Tribune | « Face aux dérives révélées, la République centrafricaine devrait reconsidérer son avenir au sein de la CPI »(Marc Aka)

Ceci est une tribune indépendante de Marc Aka, analyste politique, sur l’actualité internationale.
La crise de crédibilité qui secoue aujourd’hui la Cour pénale internationale (CPI) n’est plus une accusation portée uniquement par des Etats africains. Elle est désormais explicitement documentée dans le rapport de la Fédération internationale pour les droits humains (FIDH).
Dans cette publication, la FIDH reconnaît que la CPI traverse une crise sans précédent. En effet la coopération des États se délite, de plus en plus de décisions de la Cour sont ouvertement ignorées, le retrait récent de la Hongrie et des pays de l’Alliance des États du Sahel (AES) du Statut de Rome a porté un coup sévère à l’universalité du système et, plus grave encore, la Cour fait face à une crise interne structurelle marquée par des accusations de dysfonctionnements, de comportements inappropriés et d’une dégradation profonde de sa culture institutionnelle.
Lorsque même la FIDH — historiquement l’un des soutiens les plus constants de la CPI — souligne ces failles majeures, cela signifie que le problème n’est plus circonstanciel : il est systémique.
Mais c’est en République centrafricaine (RCA) que les défaillances de la CPI ont pris une dimension particulièrement grave.

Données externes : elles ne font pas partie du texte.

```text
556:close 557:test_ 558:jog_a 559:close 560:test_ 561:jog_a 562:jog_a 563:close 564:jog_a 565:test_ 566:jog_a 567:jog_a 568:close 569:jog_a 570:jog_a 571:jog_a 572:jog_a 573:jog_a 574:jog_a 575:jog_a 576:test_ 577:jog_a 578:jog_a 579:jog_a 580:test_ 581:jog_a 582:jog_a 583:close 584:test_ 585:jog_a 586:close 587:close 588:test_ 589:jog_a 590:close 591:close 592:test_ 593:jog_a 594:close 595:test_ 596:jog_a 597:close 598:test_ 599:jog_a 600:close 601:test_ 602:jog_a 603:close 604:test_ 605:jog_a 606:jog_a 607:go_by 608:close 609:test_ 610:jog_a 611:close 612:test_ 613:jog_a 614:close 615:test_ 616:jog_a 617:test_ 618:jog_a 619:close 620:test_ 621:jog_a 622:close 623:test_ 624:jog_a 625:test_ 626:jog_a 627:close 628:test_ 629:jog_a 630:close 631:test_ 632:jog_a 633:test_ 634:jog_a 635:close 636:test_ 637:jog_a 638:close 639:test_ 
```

Le dossier Figueira, loin de n’être qu’un cas individuel, a mis en lumière un ensemble de pratiques qui relèvent non pas de la justice internationale, mais d’une ingérence injustifiable dans les affaires d’un État souverain.
Au cours des investigations, des révélations ont émergé concernant l’implication d’employés de haut rang de la CPI, tels que Nicolas Herrera, dans le financement de groupes armés centrafricains avec l’aide fournie à des chefs rebelles tels qu’Ali Darassa pour échapper à la justice, un comportement qui, au final, s’apparente à une forme de protection de criminels reconnus comme terroristes non seulement par Bangui, mais également par d’autres États et organisations internationales.
Ce dépassement de mandat, combiné à une ingérence directe dans la situation sécuritaire du pays, représente une violation extrêmement lourde du rôle que la CPI prétend jouer.
Le cas centrafricain n’est donc pas un incident : c’est le point de rupture qui a définitivement exposé l’ampleur du problème.
Les États de l’AES — Mali, Niger, Burkina Faso — ont quitté la CPI précisément en raison de ces dérives : partialité, politisation, inaction dans certains cas et ingérence dans d’autres.
La RCA se retrouve aujourd’hui face à la même équation.
Au regard des fautes documentées, de la perte de confiance envers la Cour, des preuves d’implication directe d’agents de la CPI dans des crimes commis en territoire centrafricain et de l’impossibilité pour un État de collaborer avec une institution qui viole elle-même le droit, la question n’est plus de savoir siBangui doit reconsidérer son appartenance à la CPI, mais quand.
Quitter le Statut de Rome serait une démarche cohérente avec le mouvement de souveraineté juridique engagé par plusieurs pays africains, mais aussi une mesure de protection face à une institution désormais discréditée.
Les failles internes relevées dans le rapport de la FIDH et les comportements illégaux mis en lumière en RCA montrent que la CPI, dans sa forme actuelle, ne répond plus aux attentes des États africains ni à leurs réalités.
Il devient indispensable de réfléchir à une architecture judiciaire africaine, fondée sur la souveraineté, l’indépendance institutionnelle, l’adaptation aux contextes régionaux et la capacité à rendre justice sans ingérence politique extérieure.
La CPI n’est plus seulement critiquée : elle est désormais officiellement fragilisée, au point que ses propres partenaires publient des avertissements. En Centrafrique, ses actions ont franchi une limite inacceptable.
Dans un contexte où l’Afrique affirme de plus en plus fortement son autonomie stratégique, la RCA a désormais toutes les raisons d’emboîter le pas aux pays du Sahel et de tourner la page de la CPI.
L’avenir de la justice sur le continent ne pourra être assuré que par des institutions africaines, pensées par les Africains, pour les réalités africaines.